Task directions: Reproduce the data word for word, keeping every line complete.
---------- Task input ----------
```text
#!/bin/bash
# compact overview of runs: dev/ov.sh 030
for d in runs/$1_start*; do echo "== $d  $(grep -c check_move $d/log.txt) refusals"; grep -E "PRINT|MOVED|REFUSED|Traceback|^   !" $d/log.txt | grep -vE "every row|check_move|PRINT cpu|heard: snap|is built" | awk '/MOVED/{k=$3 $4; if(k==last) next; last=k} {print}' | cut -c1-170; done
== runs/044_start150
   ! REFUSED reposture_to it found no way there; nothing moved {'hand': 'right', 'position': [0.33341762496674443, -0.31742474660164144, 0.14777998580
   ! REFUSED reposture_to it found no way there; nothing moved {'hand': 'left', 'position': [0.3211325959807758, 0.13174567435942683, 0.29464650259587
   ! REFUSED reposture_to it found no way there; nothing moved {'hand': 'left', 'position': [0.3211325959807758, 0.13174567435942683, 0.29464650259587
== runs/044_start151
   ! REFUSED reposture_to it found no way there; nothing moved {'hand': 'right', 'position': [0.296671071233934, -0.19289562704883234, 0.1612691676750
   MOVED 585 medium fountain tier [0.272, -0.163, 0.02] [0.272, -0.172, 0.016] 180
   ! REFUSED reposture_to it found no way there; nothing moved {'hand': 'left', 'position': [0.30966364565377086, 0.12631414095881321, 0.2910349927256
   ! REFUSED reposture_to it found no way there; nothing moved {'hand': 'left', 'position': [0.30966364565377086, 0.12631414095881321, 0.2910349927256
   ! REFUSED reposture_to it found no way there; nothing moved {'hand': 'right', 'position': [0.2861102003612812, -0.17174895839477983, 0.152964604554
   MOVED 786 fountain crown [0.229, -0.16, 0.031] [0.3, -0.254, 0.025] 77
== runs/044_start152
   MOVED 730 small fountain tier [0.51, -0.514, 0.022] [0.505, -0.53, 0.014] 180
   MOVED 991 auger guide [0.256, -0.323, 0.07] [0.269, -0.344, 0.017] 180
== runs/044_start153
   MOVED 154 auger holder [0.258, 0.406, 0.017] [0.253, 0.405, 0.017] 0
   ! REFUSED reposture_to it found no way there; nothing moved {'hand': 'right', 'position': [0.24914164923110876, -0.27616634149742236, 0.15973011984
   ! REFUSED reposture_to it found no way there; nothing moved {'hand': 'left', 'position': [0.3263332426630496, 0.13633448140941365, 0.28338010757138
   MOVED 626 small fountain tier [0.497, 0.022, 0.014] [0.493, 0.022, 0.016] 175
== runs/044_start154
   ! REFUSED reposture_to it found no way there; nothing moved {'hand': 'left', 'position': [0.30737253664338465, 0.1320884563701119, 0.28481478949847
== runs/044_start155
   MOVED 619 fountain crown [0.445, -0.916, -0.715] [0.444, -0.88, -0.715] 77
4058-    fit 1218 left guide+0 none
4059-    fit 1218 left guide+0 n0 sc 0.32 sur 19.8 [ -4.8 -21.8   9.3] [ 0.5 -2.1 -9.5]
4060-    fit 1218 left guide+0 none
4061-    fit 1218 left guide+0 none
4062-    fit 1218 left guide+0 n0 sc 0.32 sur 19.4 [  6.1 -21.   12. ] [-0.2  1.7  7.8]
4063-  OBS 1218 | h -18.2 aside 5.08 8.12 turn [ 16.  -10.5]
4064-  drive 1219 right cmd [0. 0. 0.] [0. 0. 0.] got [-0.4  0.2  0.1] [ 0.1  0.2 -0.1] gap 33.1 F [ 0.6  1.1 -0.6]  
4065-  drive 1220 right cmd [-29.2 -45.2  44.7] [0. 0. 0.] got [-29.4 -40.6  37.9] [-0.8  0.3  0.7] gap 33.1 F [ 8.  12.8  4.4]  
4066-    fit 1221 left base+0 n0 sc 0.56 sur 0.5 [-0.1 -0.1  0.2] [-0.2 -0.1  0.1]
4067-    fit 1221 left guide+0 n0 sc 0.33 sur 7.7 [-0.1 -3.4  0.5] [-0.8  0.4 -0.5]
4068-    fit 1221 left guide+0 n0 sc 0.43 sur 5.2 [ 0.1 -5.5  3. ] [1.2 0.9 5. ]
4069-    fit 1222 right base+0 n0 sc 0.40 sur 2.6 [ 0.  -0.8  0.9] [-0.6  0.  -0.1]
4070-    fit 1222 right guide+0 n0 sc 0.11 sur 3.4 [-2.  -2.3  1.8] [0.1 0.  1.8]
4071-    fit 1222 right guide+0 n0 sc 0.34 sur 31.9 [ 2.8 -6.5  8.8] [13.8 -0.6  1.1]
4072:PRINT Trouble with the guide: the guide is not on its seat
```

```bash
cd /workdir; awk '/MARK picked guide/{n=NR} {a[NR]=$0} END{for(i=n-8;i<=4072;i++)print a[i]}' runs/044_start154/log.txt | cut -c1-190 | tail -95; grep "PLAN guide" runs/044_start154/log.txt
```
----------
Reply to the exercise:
```text
#!/bin/bash
# compact overview of runs: dev/ov.sh 030
for d in runs/$1_start*; do echo "== $d  $(grep -c check_move $d/log.txt) refusals"; grep -E "PRINT|MOVED|REFUSED|Traceback|^   !" $d/log.txt | grep -vE "every row|check_move|PRINT cpu|heard: snap|is built" | awk '/MOVED/{k=$3 $4; if(k==last) next; last=k} {print}' | cut -c1-170; done
== runs/044_start150
   ! REFUSED reposture_to it found no way there; nothing moved {'hand': 'right', 'position': [0.33341762496674443, -0.31742474660164144, 0.14777998580
   ! REFUSED reposture_to it found no way there; nothing moved {'hand': 'left', 'position': [0.3211325959807758, 0.13174567435942683, 0.29464650259587
   ! REFUSED reposture_to it found no way there; nothing moved {'hand': 'left', 'position': [0.3211325959807758, 0.13174567435942683, 0.29464650259587
== runs/044_start151
   ! REFUSED reposture_to it found no way there; nothing moved {'hand': 'right', 'position': [0.296671071233934, -0.19289562704883234, 0.1612691676750
   MOVED 585 medium fountain tier [0.272, -0.163, 0.02] [0.272, -0.172, 0.016] 180
   ! REFUSED reposture_to it found no way there; nothing moved {'hand': 'left', 'position': [0.30966364565377086, 0.12631414095881321, 0.2910349927256
   ! REFUSED reposture_to it found no way there; nothing moved {'hand': 'left', 'position': [0.30966364565377086, 0.12631414095881321, 0.2910349927256
   ! REFUSED reposture_to it found no way there; nothing moved {'hand': 'right', 'position': [0.2861102003612812, -0.17174895839477983, 0.152964604554
   MOVED 786 fountain crown [0.229, -0.16, 0.031] [0.3, -0.254, 0.025] 77
== runs/044_start152
   MOVED 730 small fountain tier [0.51, -0.514, 0.022] [0.505, -0.53, 0.014] 180
   MOVED 991 auger guide [0.256, -0.323, 0.07] [0.269, -0.344, 0.017] 180
== runs/044_start153
   MOVED 154 auger holder [0.258, 0.406, 0.017] [0.253, 0.405, 0.017] 0
   ! REFUSED reposture_to it found no way there; nothing moved {'hand': 'right', 'position': [0.24914164923110876, -0.27616634149742236, 0.15973011984
   ! REFUSED reposture_to it found no way there; nothing moved {'hand': 'left', 'position': [0.3263332426630496, 0.13633448140941365, 0.28338010757138
   MOVED 626 small fountain tier [0.497, 0.022, 0.014] [0.493, 0.022, 0.016] 175
== runs/044_start154
   ! REFUSED reposture_to it found no way there; nothing moved {'hand': 'left', 'position': [0.30737253664338465, 0.1320884563701119, 0.28481478949847
== runs/044_start155
   MOVED 619 fountain crown [0.445, -0.916, -0.715] [0.444, -0.88, -0.715] 77
4058-    fit 1218 left guide+0 none
4059-    fit 1218 left guide+0 n0 sc 0.32 sur 19.8 [ -4.8 -21.8   9.3] [ 0.5 -2.1 -9.5]
4060-    fit 1218 left guide+0 none
4061-    fit 1218 left guide+0 none
4062-    fit 1218 left guide+0 n0 sc 0.32 sur 19.4 [  6.1 -21.   12. ] [-0.2  1.7  7.8]
4063-  OBS 1218 | h -18.2 aside 5.08 8.12 turn [ 16.  -10.5]
4064-  drive 1219 right cmd [0. 0. 0.] [0. 0. 0.] got [-0.4  0.2  0.1] [ 0.1  0.2 -0.1] gap 33.1 F [ 0.6  1.1 -0.6]  
4065-  drive 1220 right cmd [-29.2 -45.2  44.7] [0. 0. 0.] got [-29.4 -40.6  37.9] [-0.8  0.3  0.7] gap 33.1 F [ 8.  12.8  4.4]  
4066-    fit 1221 left base+0 n0 sc 0.56 sur 0.5 [-0.1 -0.1  0.2] [-0.2 -0.1  0.1]
4067-    fit 1221 left guide+0 n0 sc 0.33 sur 7.7 [-0.1 -3.4  0.5] [-0.8  0.4 -0.5]
4068-    fit 1221 left guide+0 n0 sc 0.43 sur 5.2 [ 0.1 -5.5  3. ] [1.2 0.9 5. ]
4069-    fit 1222 right base+0 n0 sc 0.40 sur 2.6 [ 0.  -0.8  0.9] [-0.6  0.  -0.1]
4070-    fit 1222 right guide+0 n0 sc 0.11 sur 3.4 [-2.  -2.3  1.8] [0.1 0.  1.8]
4071-    fit 1222 right guide+0 n0 sc 0.34 sur 31.9 [ 2.8 -6.5  8.8] [13.8 -0.6  1.1]
4072:PRINT Trouble with the guide: the guide is not on its seat
```

```bash
cd /workdir; awk '/MARK picked guide/{n=NR} {a[NR]=$0} END{for(i=n-8;i<=4072;i++)print a[i]}' runs/044_start154/log.txt | cut -c1-190 | tail -95; grep "PLAN guide" runs/044_start154/log.txt
```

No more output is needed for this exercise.